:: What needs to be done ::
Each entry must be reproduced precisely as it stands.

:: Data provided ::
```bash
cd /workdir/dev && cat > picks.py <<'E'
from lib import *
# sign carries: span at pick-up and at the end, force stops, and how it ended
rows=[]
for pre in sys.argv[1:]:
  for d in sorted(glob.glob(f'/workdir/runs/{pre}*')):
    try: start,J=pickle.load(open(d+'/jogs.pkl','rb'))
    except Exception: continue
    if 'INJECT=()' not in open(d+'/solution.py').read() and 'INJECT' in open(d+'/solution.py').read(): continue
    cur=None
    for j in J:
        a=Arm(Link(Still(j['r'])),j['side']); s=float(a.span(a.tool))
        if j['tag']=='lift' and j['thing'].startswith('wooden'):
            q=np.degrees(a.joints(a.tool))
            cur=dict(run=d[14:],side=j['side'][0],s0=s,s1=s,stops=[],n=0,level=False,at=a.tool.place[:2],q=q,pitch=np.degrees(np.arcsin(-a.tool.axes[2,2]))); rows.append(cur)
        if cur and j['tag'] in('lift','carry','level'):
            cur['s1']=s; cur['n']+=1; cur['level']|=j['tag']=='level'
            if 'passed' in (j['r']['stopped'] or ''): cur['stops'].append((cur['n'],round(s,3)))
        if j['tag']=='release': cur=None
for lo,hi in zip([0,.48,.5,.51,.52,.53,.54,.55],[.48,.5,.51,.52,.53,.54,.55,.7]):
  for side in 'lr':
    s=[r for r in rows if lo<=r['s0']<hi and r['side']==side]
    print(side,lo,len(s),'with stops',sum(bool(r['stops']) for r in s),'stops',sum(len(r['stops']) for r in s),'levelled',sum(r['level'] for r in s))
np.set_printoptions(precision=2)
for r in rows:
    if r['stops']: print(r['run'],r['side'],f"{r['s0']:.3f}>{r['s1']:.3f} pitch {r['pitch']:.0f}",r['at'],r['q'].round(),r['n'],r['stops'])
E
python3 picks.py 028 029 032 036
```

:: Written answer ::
```bash
cd /workdir/dev && cat > picks.py <<'E'
from lib import *
# sign carries: span at pick-up and at the end, force stops, and how it ended
rows=[]
for pre in sys.argv[1:]:
  for d in sorted(glob.glob(f'/workdir/runs/{pre}*')):
    try: start,J=pickle.load(open(d+'/jogs.pkl','rb'))
    except Exception: continue
    if 'INJECT=()' not in open(d+'/solution.py').read() and 'INJECT' in open(d+'/solution.py').read(): continue
    cur=None
    for j in J:
        a=Arm(Link(Still(j['r'])),j['side']); s=float(a.span(a.tool))
        if j['tag']=='lift' and j['thing'].startswith('wooden'):
            q=np.degrees(a.joints(a.tool))
            cur=dict(run=d[14:],side=j['side'][0],s0=s,s1=s,stops=[],n=0,level=False,at=a.tool.place[:2],q=q,pitch=np.degrees(np.arcsin(-a.tool.axes[2,2]))); rows.append(cur)
        if cur and j['tag'] in('lift','carry','level'):
            cur['s1']=s; cur['n']+=1; cur['level']|=j['tag']=='level'
            if 'passed' in (j['r']['stopped'] or ''): cur['stops'].append((cur['n'],round(s,3)))
        if j['tag']=='release': cur=None
for lo,hi in zip([0,.48,.5,.51,.52,.53,.54,.55],[.48,.5,.51,.52,.53,.54,.55,.7]):
  for side in 'lr':
    s=[r for r in rows if lo<=r['s0']<hi and r['side']==side]
    print(side,lo,len(s),'with stops',sum(bool(r['stops']) for r in s),'stops',sum(len(r['stops']) for r in s),'levelled',sum(r['level'] for r in s))
np.set_printoptions(precision=2)
for r in rows:
    if r['stops']: print(r['run'],r['side'],f"{r['s0']:.3f}>{r['s1']:.3f} pitch {r['pitch']:.0f}",r['at'],r['q'].round(),r['n'],r['stops'])
E
python3 picks.py 028 029 032 036
```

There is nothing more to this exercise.